Lycett’s activist comedy tries to do something different – and more power to him for that. Watch the broadcast, and this latest Truss trolling feels more like a gambit than something fully realised: he doesn’t look sure that it’s working. But he’s got previous with this shtick: see his regular tweets geeing up Boris Johnson (“dont rise to it babe, im with nadine we r on ur side no matter what xoxox”), or indeed his hoax leaking of the Sue Gray report, which was in equal parts ridiculous and just about credible enough to get Whitehall knickers in a twist. Such is the satirical territory Lycett is staking out – not joking about our political reality but bodysnatching it. Insinuating himself into its cracks, to prise open some perspective on how appalling it’s become.
What comedian could do more? It’s been clear since at least the dawning of the current Conservative era that mainstream satire, with its urbane wit and complacent rationality, wasn’t fit for purpose, that political comedy was going to need new registers to measure up to the extremity of what we were facing. It’s been fascinating, as a critic, to watch that new satire being born – in Stewart Lee’s 2010 show, say, with its dreamy routine about schooling with David Cameron, in Bridget Christie’s rapid-response standup set about the Brexit vote, in Frankie Boyle’s coruscating monologues on New World Order, reaching for a scorched-earth idiom equal to the scorched-earth politics of our time. Or in Sarah Cooper’s Netflix special Everything’s Fine, a fever dream of the media-political maelstrom in which we’re all permanently aswirl.
Burley’s complaint against Lycett was that his antics eclipsed the real political content of Kuenssberg’s show – Truss’s contention, for example, that “it is fair” for the rich to profit from her proposed tax cuts. It’s possible to agree with that while congratulating the comedian for gesturing towards a more compelling – and equally political – point. Kuenssberg’s dialogue with Truss was a textbook example of all that is wrong with our current “journo-political stitch-up” (Brand’s words again). While British people stare down the barrel of appalling hunger and poverty, this interview was evasive, complacent (“Britain has been through worse in the past” – Truss), self-congratulatory, personality-focused (“You are about to become prime minister. Can you believe it?!” – Kuenssberg) and cloyingly clubbable.

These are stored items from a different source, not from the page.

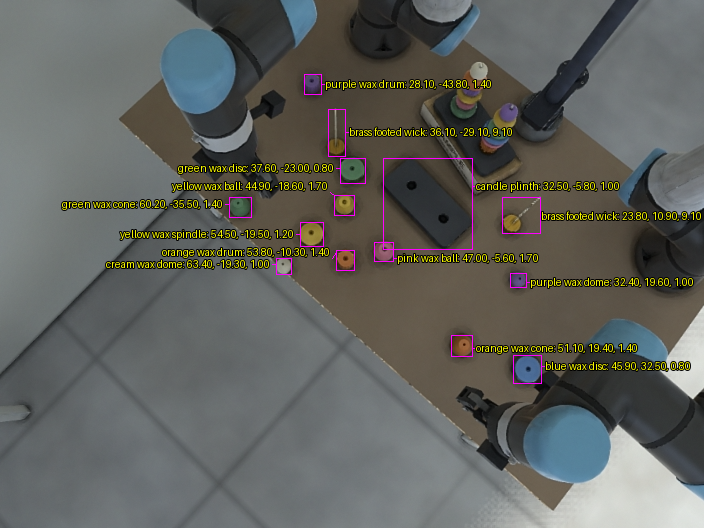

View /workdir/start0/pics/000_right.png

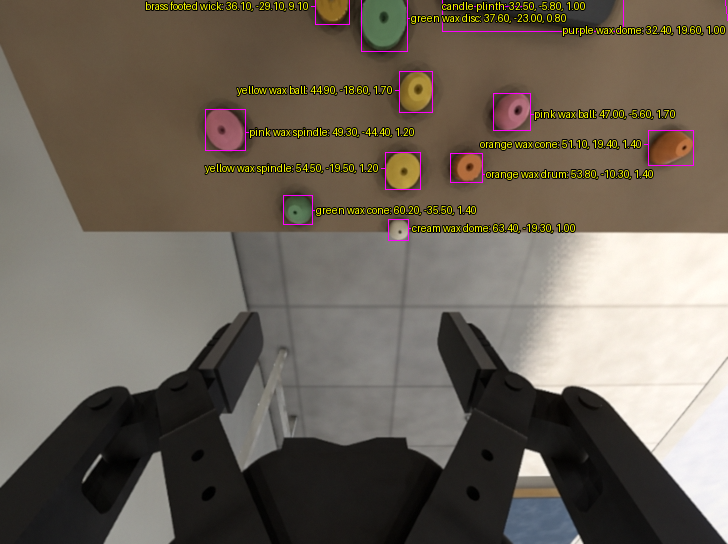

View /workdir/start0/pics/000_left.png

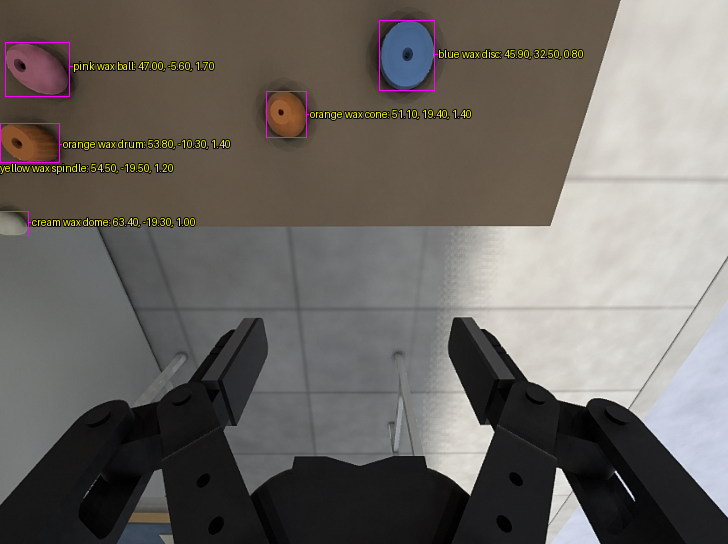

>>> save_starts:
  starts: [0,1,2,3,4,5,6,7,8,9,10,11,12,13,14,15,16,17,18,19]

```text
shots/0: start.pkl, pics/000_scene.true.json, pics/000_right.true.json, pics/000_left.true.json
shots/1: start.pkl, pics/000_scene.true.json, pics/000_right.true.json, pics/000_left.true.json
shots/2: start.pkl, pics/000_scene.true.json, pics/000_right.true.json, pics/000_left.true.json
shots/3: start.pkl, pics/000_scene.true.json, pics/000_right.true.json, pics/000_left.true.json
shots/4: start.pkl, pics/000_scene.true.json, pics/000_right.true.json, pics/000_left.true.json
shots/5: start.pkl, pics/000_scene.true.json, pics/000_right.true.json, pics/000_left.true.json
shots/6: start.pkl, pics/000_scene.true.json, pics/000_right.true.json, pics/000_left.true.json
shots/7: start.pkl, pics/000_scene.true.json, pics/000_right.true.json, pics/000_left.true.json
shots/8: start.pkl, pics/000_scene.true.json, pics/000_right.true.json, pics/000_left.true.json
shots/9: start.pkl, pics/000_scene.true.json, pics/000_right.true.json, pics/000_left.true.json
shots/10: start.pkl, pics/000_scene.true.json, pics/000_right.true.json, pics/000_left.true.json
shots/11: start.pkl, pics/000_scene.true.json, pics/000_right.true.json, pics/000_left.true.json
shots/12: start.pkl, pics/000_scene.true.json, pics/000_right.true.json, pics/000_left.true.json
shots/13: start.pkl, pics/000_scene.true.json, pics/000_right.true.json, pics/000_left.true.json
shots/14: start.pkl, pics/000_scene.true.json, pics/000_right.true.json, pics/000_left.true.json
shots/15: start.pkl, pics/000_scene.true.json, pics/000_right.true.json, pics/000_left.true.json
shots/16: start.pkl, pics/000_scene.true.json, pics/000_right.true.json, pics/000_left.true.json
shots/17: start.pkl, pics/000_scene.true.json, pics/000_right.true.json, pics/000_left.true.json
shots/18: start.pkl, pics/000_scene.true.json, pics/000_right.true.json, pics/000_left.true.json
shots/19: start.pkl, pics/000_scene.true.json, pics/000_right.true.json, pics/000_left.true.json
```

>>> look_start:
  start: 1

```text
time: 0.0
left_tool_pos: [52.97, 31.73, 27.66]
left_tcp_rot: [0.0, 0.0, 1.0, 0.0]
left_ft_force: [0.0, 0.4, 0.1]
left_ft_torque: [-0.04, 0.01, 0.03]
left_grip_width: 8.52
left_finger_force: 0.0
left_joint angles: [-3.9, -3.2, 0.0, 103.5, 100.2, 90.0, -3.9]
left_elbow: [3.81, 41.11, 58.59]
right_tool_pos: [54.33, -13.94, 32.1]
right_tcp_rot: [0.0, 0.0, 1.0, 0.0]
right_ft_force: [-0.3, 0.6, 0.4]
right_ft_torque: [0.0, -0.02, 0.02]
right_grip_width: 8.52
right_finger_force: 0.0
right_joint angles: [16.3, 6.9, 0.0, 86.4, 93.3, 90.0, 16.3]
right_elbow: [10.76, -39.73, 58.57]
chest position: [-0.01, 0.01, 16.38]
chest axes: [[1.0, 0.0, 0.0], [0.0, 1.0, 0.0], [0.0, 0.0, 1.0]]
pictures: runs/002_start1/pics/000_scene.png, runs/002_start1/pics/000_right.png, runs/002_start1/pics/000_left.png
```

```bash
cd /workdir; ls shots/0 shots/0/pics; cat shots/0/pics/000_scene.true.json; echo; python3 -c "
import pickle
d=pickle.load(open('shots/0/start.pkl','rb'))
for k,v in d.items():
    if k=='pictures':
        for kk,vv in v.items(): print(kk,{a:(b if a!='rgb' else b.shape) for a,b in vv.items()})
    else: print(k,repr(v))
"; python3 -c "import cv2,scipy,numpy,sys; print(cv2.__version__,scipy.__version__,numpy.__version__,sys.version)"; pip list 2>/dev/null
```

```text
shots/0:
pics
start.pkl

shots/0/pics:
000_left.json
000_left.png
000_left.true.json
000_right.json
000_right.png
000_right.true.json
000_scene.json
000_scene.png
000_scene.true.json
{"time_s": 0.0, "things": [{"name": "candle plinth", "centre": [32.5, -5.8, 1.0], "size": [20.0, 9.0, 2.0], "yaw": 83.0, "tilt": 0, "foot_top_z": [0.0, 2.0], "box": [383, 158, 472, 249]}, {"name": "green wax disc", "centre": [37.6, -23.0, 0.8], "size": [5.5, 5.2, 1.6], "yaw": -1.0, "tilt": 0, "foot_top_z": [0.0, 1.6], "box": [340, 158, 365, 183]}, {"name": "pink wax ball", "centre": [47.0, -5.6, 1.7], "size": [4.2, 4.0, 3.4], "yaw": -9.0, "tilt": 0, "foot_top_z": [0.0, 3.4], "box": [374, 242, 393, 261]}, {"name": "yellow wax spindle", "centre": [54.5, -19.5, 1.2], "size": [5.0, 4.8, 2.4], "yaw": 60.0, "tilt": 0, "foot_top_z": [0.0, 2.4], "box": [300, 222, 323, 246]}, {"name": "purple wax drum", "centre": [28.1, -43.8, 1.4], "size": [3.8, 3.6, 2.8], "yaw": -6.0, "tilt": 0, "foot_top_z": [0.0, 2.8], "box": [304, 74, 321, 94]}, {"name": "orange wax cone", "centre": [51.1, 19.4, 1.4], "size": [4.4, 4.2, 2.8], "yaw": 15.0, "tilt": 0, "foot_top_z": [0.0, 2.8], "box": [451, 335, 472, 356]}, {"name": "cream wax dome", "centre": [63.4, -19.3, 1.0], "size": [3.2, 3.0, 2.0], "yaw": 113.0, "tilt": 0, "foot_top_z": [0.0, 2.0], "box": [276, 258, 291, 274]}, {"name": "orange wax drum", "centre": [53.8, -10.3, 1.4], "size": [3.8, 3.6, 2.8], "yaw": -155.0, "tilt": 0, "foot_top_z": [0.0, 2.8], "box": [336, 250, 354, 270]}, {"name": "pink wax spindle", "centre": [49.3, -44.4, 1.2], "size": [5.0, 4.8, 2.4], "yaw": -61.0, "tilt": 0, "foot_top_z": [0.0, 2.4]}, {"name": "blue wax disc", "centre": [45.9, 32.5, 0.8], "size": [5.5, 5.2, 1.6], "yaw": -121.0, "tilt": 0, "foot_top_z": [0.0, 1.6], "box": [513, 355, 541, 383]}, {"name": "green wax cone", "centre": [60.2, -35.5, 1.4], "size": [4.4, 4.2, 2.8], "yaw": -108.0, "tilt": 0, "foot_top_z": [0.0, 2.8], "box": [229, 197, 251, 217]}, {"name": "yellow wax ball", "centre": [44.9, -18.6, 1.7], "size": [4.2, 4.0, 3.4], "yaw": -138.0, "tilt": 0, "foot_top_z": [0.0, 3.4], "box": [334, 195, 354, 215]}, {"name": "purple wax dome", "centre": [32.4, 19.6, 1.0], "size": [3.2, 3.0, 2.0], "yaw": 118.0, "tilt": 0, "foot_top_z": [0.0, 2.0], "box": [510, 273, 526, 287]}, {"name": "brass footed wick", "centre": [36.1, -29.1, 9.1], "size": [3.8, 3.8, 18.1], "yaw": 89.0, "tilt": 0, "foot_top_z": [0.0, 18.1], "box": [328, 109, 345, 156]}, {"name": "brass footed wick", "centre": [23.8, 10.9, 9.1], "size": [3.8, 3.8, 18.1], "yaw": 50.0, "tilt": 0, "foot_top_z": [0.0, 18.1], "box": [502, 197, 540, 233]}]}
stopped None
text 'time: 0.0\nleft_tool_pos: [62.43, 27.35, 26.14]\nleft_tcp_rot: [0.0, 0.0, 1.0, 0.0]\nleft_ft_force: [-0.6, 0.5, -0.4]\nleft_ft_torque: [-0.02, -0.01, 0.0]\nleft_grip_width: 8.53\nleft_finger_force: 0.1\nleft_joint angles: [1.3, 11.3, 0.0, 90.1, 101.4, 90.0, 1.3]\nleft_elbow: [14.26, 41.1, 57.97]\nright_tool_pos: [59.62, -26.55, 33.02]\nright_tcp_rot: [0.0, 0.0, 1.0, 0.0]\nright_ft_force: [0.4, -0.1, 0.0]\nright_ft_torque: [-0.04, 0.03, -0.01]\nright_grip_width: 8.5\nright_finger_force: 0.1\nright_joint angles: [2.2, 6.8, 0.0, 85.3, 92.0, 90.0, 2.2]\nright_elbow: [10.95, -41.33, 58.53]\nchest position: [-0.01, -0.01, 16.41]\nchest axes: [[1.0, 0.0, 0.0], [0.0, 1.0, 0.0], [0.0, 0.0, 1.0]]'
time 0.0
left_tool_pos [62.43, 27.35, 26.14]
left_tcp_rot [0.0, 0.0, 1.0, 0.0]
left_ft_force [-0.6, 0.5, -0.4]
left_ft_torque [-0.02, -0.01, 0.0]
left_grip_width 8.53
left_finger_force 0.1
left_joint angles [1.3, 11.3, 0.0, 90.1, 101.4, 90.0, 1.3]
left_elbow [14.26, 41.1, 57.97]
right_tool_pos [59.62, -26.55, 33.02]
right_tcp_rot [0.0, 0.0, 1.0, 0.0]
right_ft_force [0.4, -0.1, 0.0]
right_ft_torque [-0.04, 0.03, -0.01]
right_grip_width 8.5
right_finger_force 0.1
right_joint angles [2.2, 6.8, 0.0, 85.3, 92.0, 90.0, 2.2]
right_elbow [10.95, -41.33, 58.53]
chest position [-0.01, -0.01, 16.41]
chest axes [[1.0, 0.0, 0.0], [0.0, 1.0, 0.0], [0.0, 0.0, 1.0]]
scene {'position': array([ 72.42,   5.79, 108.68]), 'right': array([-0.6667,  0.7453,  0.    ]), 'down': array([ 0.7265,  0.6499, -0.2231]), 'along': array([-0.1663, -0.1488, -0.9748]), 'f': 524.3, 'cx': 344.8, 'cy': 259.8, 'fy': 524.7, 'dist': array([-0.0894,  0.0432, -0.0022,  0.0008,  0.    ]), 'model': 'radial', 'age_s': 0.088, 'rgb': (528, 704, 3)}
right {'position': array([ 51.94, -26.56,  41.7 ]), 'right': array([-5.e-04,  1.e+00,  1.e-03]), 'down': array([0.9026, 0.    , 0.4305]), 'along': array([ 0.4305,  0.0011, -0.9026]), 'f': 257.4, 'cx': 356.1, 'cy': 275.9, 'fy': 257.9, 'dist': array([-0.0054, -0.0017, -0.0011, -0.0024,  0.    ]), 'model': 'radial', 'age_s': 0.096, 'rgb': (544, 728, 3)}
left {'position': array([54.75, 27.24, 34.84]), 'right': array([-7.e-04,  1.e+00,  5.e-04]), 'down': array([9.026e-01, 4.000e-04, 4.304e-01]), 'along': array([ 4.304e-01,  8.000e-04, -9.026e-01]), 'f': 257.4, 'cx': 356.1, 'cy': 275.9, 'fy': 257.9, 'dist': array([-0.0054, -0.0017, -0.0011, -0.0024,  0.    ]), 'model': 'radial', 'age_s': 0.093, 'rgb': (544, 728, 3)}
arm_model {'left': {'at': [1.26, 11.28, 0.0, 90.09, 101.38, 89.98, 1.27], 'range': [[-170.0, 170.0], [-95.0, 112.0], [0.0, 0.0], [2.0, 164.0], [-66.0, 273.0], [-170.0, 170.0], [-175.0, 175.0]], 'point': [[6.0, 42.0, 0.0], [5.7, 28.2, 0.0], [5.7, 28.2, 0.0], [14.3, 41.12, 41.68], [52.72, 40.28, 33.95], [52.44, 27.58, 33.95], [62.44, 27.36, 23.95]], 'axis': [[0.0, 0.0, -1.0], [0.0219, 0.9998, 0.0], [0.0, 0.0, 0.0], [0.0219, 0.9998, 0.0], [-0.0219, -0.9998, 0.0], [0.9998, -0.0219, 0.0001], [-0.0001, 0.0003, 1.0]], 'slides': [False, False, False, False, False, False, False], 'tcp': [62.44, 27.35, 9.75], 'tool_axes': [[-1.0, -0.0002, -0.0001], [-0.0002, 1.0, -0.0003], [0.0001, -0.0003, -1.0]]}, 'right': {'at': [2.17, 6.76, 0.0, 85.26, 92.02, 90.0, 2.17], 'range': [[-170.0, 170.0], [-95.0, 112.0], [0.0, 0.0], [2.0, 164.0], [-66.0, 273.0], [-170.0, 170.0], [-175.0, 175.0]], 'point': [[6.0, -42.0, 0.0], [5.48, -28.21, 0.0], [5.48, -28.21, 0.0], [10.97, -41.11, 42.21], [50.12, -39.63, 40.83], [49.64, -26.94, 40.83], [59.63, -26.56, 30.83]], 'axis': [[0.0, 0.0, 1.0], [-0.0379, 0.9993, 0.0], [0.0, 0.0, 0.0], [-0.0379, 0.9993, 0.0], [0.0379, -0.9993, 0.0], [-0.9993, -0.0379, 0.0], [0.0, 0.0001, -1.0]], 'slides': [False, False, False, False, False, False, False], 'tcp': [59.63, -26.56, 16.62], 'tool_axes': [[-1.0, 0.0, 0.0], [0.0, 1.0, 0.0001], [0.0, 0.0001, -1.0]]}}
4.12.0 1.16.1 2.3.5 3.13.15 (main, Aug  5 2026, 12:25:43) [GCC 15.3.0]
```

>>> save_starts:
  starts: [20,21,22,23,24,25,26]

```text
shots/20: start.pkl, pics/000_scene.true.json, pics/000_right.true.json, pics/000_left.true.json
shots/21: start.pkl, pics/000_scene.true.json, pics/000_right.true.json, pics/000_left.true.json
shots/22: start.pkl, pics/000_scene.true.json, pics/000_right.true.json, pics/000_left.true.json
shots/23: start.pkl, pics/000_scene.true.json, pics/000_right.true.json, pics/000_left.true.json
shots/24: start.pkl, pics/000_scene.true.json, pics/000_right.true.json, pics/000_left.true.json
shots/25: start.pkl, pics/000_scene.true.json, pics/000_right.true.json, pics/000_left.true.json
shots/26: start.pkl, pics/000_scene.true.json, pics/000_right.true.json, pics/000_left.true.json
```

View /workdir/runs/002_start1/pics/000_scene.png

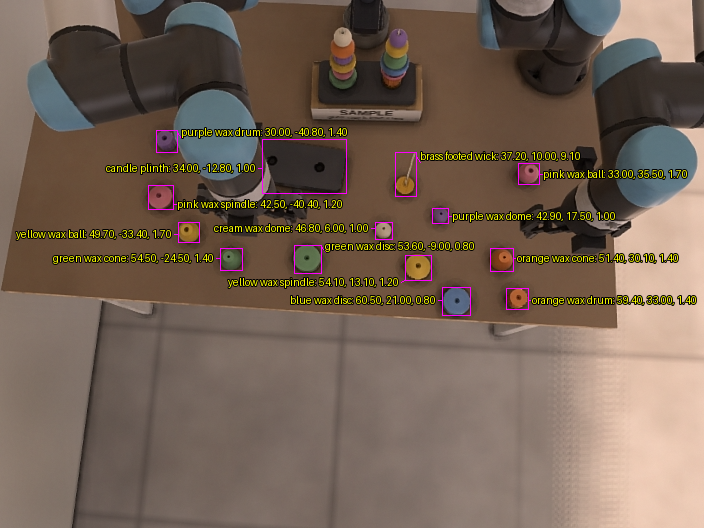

With all the bombast and self-importance that Chris Morris mocked so ruthlessly 25 years ago in Brass Eye, these formats exist to make politicians seem like upright and substantial people. They have no way of accommodating the awkward fact that some of them, particularly since the Tory party turned into the Brexit party, are neither. Lycett’s uncomfortable nugget of performance art blew the gaff on that. It dissented from the pantomime that this is serious discourse. That’s why some commentators are demanding fewer comedians on political TV – and why the many of us think the comedians, at their best, are one of the few reasons to keep watching.